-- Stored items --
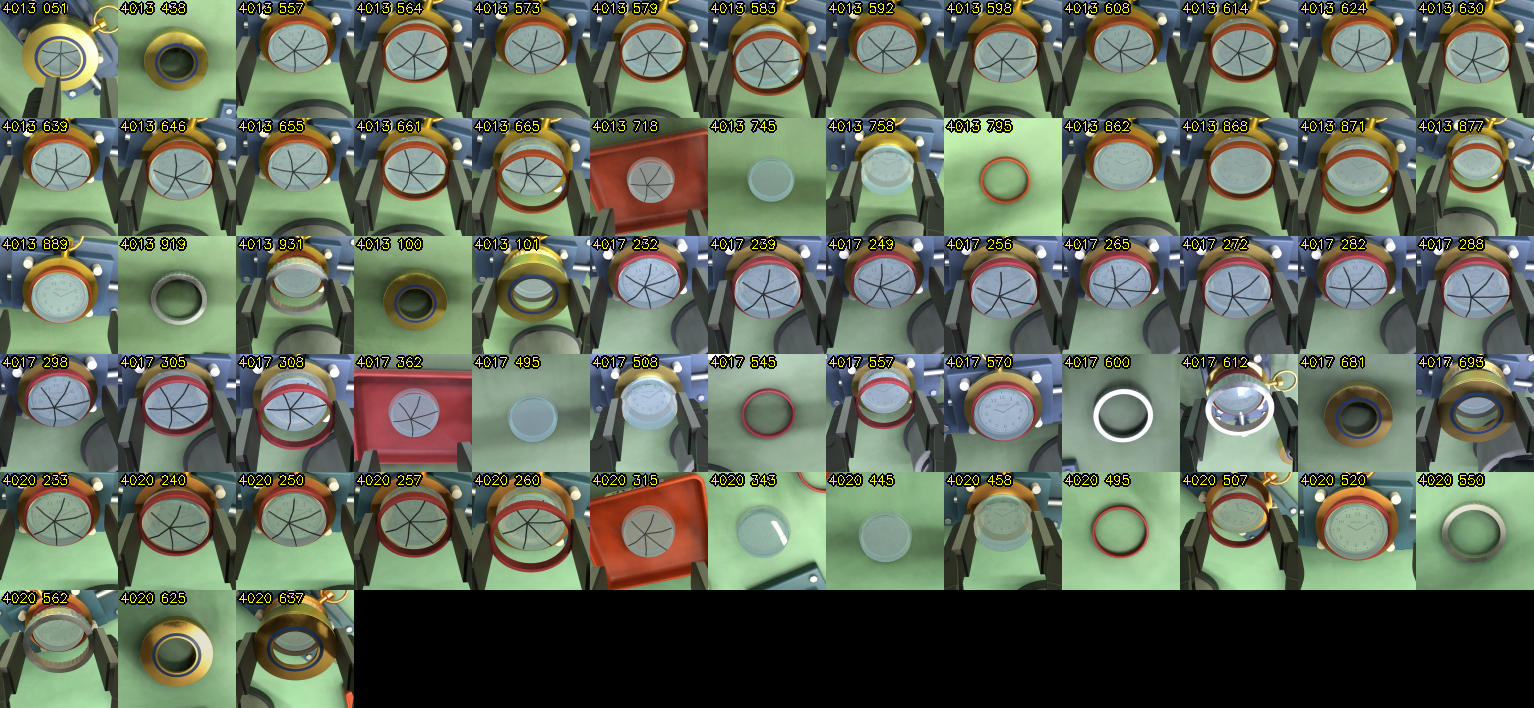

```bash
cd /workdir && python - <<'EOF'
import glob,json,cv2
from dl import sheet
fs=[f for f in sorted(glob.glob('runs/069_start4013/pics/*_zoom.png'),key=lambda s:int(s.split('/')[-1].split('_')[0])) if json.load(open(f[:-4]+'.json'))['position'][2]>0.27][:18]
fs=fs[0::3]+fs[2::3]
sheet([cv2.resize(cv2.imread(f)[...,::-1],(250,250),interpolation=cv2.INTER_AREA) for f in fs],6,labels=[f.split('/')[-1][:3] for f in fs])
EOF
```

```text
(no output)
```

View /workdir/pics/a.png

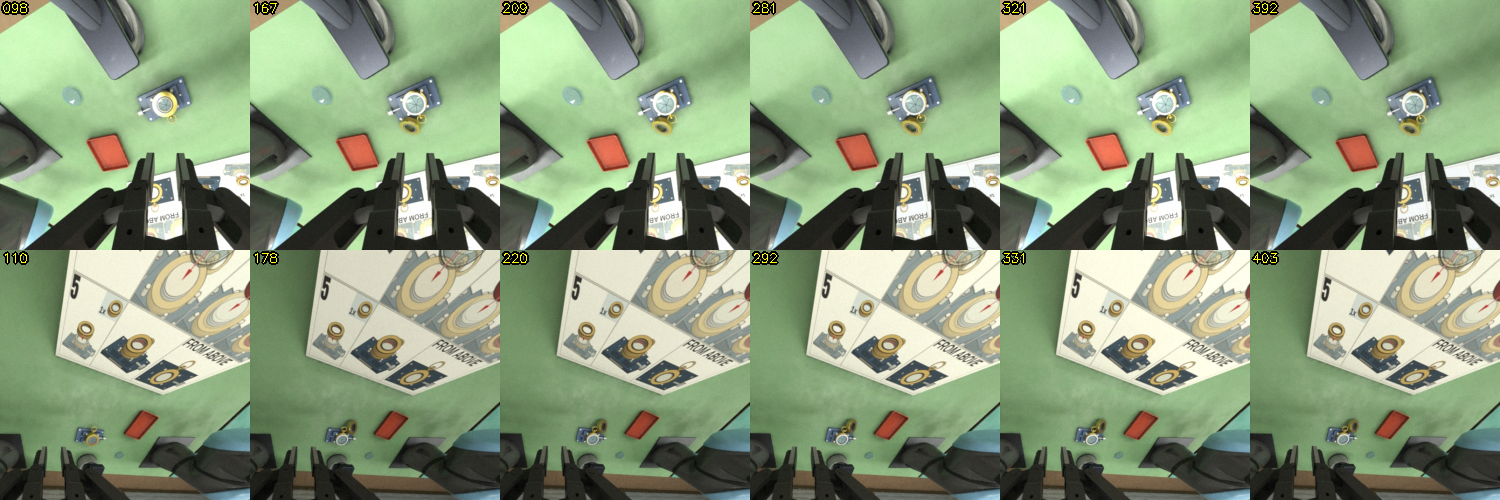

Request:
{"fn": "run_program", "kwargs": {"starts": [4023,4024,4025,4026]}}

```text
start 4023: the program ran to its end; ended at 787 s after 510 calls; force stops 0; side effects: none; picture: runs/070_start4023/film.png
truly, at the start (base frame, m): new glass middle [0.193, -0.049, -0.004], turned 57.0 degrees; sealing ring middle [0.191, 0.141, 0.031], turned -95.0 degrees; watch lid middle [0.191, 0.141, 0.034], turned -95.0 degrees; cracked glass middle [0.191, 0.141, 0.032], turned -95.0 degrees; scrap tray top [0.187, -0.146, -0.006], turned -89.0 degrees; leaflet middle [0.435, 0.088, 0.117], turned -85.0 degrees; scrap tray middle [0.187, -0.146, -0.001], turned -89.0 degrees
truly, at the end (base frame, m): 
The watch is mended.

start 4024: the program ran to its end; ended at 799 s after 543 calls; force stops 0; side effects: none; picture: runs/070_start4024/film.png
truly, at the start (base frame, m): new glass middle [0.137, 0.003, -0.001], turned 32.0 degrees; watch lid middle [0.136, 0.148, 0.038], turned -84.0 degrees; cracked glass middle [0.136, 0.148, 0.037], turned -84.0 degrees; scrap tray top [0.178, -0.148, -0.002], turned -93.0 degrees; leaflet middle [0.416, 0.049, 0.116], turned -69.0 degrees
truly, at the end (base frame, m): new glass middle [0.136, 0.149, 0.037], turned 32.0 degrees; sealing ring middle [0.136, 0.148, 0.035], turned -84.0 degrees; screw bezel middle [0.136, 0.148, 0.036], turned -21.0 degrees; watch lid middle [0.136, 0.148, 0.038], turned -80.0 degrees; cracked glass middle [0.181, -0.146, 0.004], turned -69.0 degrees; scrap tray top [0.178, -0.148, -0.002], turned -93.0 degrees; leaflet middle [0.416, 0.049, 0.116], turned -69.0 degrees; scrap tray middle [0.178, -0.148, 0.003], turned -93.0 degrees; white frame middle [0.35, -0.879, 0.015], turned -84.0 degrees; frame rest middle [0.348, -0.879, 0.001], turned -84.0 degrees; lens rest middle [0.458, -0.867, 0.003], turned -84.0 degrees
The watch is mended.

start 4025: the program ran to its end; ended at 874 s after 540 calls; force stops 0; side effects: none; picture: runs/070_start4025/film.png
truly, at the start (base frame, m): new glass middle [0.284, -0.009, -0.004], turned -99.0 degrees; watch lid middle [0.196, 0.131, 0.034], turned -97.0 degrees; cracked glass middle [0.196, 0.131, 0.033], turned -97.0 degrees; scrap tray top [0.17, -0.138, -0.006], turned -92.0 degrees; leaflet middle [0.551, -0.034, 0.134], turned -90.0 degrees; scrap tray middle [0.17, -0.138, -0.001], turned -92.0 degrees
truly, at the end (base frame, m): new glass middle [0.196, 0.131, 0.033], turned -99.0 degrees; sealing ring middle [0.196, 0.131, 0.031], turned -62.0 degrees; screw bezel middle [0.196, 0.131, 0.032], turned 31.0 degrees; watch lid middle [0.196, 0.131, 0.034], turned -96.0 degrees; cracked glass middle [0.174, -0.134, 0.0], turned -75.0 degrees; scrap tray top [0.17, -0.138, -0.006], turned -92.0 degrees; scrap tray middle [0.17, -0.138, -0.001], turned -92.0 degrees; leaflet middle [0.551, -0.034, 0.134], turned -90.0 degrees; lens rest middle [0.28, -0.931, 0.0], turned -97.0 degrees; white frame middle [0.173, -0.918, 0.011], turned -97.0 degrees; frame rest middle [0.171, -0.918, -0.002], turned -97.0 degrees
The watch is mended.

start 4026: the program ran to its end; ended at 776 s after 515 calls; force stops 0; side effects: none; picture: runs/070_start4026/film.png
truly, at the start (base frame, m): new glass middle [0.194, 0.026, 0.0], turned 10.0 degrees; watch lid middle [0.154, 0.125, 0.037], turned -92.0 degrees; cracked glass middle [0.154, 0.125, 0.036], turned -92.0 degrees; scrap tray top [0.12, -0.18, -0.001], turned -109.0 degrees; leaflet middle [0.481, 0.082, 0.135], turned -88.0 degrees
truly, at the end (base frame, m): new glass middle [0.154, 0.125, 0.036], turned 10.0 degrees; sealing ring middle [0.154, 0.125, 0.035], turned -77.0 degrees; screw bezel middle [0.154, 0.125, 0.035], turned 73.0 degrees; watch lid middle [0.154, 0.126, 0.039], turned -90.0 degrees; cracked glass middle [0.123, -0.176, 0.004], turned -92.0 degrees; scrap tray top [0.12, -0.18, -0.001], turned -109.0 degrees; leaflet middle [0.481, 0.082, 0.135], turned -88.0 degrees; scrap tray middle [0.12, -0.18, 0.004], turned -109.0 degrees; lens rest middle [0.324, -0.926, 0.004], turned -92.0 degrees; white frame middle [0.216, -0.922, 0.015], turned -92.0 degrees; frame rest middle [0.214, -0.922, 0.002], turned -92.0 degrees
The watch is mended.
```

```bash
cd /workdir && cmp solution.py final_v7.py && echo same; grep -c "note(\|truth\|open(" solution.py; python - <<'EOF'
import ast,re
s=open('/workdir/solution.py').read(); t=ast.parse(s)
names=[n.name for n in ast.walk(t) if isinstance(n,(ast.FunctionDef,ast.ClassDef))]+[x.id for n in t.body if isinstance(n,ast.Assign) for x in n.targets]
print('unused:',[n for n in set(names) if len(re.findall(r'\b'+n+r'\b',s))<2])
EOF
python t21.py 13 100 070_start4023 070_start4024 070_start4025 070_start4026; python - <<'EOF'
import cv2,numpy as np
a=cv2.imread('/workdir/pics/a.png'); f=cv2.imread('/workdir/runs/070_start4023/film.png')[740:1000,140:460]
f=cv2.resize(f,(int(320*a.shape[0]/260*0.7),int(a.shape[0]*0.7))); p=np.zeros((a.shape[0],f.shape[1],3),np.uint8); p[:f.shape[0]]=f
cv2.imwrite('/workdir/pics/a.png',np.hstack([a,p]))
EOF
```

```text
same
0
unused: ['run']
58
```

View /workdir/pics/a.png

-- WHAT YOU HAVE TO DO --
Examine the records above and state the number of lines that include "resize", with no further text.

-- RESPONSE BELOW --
2